•This study investigates the influence of vegetation composition on carbon (C) sequestration in a moss-dominated ecosystem in the Arctic.
•A 13C labelling study in an arctic wet meadow was used to trace assimilate into C pools of differing recalcitrance within grasses and mosses and to determine the retention of C by these plant groups.
•Moss retained 70% of assimilated 13C over the month following labelling, which represented half the growing season. By contrast, the vascular plants, comprising mostly grasses, retained only 40%. The mechanism underlying this was that moss allocated 80% of the 13C to recalcitrant C pools, a much higher proportion than in grasses (56%).
•This method enabled elucidation of a plant trait that will influence decomposition and hence persistence of assimilated C in the ecosystem. We predict that moss-dominated vegetation will retain sequestered C more strongly than a grass-dominated community. Given the strong environmental drivers that are causing a shift from moss to grass dominance, this is likely to result in a reduction in future ecosystem C sink strength.
The importance of soil carbon (C) in the global C budget is well established, with northern ecosystems in particular representing significant soil C stocks (e.g. Davidson & Janssens, 2006). Soil C stocks are a function of inputs and outputs of C, both of which are strongly controlled by abiotic factors, particularly climate and hydrology; soil C typically accumulates where cold or wet conditions limit decomposition. However, the importance of biotic factors is increasingly being recognized, with the role of plant species composition being key to both C assimilation and loss within ecosystems (Dorrepaal, 2007). In addition to abiotic controls, the chemical composition of plant litter, which differs among plant growth forms, is an important control on decomposition rates (e.g. Hobbie et al., 2000; Dorrepaal, 2007). Indeed, our ability to predict future ecosystem C dynamics depends on greater understanding of plant species traits and their relationship to both C assimilation and litter decomposability (Cornwell et al., 2008; De Deyn et al., 2008). Rather little is known about the roles of different plant species in these central components of ecosystem C sequestration (Fenner et al., 2007), but these roles will be of key importance in the face of the many environmental drivers that are causing change in species composition. Here we compare the assimilation of C into pools of different decomposability by two plant growth forms, grasses and mosses.

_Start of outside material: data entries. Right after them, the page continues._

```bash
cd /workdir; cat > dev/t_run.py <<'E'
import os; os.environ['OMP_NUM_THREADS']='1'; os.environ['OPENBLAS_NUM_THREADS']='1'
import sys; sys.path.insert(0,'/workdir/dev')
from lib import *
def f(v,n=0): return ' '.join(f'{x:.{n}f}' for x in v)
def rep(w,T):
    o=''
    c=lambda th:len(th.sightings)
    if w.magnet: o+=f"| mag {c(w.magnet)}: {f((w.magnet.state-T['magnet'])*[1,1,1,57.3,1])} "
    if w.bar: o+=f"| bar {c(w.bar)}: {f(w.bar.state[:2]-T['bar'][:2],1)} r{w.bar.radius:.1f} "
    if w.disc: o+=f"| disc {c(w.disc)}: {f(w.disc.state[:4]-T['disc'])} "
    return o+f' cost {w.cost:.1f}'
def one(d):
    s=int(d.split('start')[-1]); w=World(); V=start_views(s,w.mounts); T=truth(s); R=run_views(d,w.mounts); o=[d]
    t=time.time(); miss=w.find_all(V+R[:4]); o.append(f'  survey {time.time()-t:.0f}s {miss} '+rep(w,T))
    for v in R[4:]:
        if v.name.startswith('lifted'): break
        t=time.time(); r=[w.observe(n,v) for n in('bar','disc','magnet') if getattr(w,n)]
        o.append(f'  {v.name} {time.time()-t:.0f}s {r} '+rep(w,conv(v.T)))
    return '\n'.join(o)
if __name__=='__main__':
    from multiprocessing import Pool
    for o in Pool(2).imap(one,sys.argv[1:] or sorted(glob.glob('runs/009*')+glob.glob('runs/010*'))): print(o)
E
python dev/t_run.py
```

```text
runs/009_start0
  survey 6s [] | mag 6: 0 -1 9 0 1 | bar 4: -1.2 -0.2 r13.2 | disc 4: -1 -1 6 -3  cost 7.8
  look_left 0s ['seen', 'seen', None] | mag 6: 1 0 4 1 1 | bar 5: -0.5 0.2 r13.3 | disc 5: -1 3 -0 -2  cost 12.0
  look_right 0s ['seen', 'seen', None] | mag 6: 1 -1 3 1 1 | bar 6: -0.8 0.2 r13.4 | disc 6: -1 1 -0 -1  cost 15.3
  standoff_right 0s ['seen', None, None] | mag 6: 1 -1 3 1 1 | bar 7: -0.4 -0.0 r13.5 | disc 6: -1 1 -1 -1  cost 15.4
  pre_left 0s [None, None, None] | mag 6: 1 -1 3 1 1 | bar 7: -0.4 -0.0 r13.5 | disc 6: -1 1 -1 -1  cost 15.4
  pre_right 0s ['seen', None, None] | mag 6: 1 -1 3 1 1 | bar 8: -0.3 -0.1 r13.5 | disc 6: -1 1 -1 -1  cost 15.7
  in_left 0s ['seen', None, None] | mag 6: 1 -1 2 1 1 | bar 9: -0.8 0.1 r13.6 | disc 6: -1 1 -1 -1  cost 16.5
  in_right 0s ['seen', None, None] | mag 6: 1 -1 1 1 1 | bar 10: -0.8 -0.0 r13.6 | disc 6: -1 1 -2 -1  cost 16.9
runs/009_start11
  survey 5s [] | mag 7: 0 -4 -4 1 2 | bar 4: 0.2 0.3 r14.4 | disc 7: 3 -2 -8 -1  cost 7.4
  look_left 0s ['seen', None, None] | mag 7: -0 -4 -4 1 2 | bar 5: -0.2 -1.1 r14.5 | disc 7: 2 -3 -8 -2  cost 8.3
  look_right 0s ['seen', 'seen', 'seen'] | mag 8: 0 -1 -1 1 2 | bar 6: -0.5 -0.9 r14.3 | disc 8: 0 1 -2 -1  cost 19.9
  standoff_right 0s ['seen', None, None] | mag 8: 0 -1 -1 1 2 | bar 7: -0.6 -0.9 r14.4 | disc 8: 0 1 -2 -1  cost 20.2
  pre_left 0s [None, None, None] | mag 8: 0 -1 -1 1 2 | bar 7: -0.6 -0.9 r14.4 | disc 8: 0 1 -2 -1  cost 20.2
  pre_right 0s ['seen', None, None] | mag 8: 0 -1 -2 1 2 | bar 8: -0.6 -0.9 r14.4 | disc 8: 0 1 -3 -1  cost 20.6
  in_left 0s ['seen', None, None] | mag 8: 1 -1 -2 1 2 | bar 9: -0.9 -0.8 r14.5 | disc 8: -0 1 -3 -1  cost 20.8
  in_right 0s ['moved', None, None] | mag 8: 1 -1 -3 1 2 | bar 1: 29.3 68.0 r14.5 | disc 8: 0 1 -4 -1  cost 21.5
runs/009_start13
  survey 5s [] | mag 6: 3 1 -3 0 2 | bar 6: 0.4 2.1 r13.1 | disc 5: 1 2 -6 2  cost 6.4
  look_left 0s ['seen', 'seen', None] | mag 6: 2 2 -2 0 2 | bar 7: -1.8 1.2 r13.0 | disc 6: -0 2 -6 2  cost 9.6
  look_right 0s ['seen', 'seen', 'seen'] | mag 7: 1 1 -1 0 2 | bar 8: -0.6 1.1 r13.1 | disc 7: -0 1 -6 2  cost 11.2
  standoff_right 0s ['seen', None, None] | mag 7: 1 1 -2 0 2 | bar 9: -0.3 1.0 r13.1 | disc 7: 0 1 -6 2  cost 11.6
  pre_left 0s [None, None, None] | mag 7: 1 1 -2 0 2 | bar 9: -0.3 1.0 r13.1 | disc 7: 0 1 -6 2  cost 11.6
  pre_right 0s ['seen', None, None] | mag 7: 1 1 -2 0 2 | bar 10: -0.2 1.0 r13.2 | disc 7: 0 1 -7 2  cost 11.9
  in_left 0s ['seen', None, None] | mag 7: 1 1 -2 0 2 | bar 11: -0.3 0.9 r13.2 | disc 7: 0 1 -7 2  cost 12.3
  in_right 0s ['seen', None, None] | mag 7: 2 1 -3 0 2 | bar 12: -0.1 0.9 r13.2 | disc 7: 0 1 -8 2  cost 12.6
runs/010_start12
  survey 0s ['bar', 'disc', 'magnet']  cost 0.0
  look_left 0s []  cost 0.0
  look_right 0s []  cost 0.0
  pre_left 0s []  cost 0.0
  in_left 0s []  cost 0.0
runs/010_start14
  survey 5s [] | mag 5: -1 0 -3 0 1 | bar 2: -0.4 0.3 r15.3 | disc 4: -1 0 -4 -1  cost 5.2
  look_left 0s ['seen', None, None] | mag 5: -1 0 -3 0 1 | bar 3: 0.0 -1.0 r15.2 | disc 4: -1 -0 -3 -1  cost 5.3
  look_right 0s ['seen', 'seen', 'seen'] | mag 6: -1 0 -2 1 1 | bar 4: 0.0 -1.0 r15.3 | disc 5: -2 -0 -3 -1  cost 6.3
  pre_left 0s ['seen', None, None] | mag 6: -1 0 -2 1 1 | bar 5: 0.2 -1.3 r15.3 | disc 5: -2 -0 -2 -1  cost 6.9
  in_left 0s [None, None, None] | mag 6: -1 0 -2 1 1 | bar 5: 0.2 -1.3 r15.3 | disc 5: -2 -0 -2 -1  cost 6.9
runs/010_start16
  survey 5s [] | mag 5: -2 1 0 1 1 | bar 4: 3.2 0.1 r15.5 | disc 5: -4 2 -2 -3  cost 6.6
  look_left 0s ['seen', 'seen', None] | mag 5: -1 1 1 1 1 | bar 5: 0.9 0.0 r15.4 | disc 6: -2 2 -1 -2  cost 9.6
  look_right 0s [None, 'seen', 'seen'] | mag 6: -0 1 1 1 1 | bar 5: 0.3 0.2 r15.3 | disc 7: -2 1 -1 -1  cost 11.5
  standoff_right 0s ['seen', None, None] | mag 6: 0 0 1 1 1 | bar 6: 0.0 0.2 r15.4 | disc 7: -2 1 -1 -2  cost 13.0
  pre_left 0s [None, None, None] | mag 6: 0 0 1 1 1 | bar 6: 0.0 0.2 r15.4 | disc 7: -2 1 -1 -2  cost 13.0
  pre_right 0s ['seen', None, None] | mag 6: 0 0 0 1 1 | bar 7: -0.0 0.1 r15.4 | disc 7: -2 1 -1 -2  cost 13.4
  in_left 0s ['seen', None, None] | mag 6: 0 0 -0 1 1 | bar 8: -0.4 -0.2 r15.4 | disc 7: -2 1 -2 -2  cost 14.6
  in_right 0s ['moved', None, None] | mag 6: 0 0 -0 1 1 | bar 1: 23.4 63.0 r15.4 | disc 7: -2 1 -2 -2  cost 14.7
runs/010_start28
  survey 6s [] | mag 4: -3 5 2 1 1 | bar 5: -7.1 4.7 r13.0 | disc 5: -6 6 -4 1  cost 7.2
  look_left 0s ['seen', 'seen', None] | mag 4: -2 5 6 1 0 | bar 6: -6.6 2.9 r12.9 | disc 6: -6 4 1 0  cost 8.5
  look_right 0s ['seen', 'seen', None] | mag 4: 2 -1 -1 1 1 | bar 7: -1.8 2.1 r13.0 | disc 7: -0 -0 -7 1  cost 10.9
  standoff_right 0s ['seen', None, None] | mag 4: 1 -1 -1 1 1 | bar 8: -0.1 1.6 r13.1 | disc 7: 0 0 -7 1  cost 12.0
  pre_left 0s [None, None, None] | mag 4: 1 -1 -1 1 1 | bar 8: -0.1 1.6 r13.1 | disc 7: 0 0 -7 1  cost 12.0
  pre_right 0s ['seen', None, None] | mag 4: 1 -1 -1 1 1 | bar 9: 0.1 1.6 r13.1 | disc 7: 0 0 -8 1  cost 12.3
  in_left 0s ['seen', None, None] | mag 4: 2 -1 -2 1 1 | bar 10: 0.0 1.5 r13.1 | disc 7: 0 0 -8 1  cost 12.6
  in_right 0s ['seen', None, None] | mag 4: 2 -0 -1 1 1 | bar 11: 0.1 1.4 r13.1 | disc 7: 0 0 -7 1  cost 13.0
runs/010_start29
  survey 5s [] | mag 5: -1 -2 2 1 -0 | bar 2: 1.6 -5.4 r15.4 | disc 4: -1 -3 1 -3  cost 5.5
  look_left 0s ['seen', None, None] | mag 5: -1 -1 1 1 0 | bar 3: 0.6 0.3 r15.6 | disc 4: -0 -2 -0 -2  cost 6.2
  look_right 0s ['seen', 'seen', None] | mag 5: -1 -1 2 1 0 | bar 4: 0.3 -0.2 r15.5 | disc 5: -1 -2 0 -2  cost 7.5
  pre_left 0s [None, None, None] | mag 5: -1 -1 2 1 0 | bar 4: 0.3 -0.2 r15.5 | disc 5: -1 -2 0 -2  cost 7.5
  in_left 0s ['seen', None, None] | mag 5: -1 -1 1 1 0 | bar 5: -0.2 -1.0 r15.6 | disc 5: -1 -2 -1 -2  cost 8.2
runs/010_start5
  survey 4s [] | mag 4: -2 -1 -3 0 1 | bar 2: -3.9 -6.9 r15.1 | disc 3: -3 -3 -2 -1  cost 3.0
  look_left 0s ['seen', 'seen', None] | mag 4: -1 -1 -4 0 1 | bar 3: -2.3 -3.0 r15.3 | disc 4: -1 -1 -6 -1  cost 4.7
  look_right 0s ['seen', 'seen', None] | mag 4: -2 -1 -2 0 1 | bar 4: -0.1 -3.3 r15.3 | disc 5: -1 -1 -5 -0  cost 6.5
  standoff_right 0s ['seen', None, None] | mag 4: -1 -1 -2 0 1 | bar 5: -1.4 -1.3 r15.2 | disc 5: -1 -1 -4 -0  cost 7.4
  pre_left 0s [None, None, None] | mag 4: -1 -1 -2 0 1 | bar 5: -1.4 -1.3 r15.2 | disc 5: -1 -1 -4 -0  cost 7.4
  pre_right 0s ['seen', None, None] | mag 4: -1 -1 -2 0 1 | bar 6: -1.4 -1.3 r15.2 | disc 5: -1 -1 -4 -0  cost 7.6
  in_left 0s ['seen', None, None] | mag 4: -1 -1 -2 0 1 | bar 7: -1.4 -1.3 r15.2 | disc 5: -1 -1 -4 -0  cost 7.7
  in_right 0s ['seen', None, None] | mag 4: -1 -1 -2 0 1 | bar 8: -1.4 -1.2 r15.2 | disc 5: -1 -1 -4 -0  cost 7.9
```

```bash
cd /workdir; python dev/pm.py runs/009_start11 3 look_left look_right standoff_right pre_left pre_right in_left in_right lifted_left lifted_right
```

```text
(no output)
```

One of the key characteristics of northern ecosystems, and also of temperate peatlands which are similarly important C sinks, is a high abundance of moss. Where mosses are present at high cover within arctic vegetation, they are responsible for a significant proportion of ecosystem C uptake. In both the high Arctic (Svalbard) and the sub-Arctic (Sweden), Douma et al. (2007) found that, in vegetation with 100% moss cover beneath the vascular canopy, mosses accounted for an average of 60% of ecosystem C uptake. Similarly, moss biomass was shown to be a good predictor of gross ecosystem productivity across a range of habitats on Svalbard (Sjögersten et al., 2006). These studies were undertaken in summer, with maximum vascular canopy; mosses may dominate C assimilation even more strongly at the beginning and end of the growing season, before vascular plant shoot growth and after their senescence. In addition to contributing significantly to total assimilation of C, the moss layer is key to its long-term sequestration as it limits decomposition both indirectly, by reducing soil temperature and thus microbial activity (Gornall et al., 2007), and directly, by producing litter of poor substrate quality (Hobbie et al., 2000).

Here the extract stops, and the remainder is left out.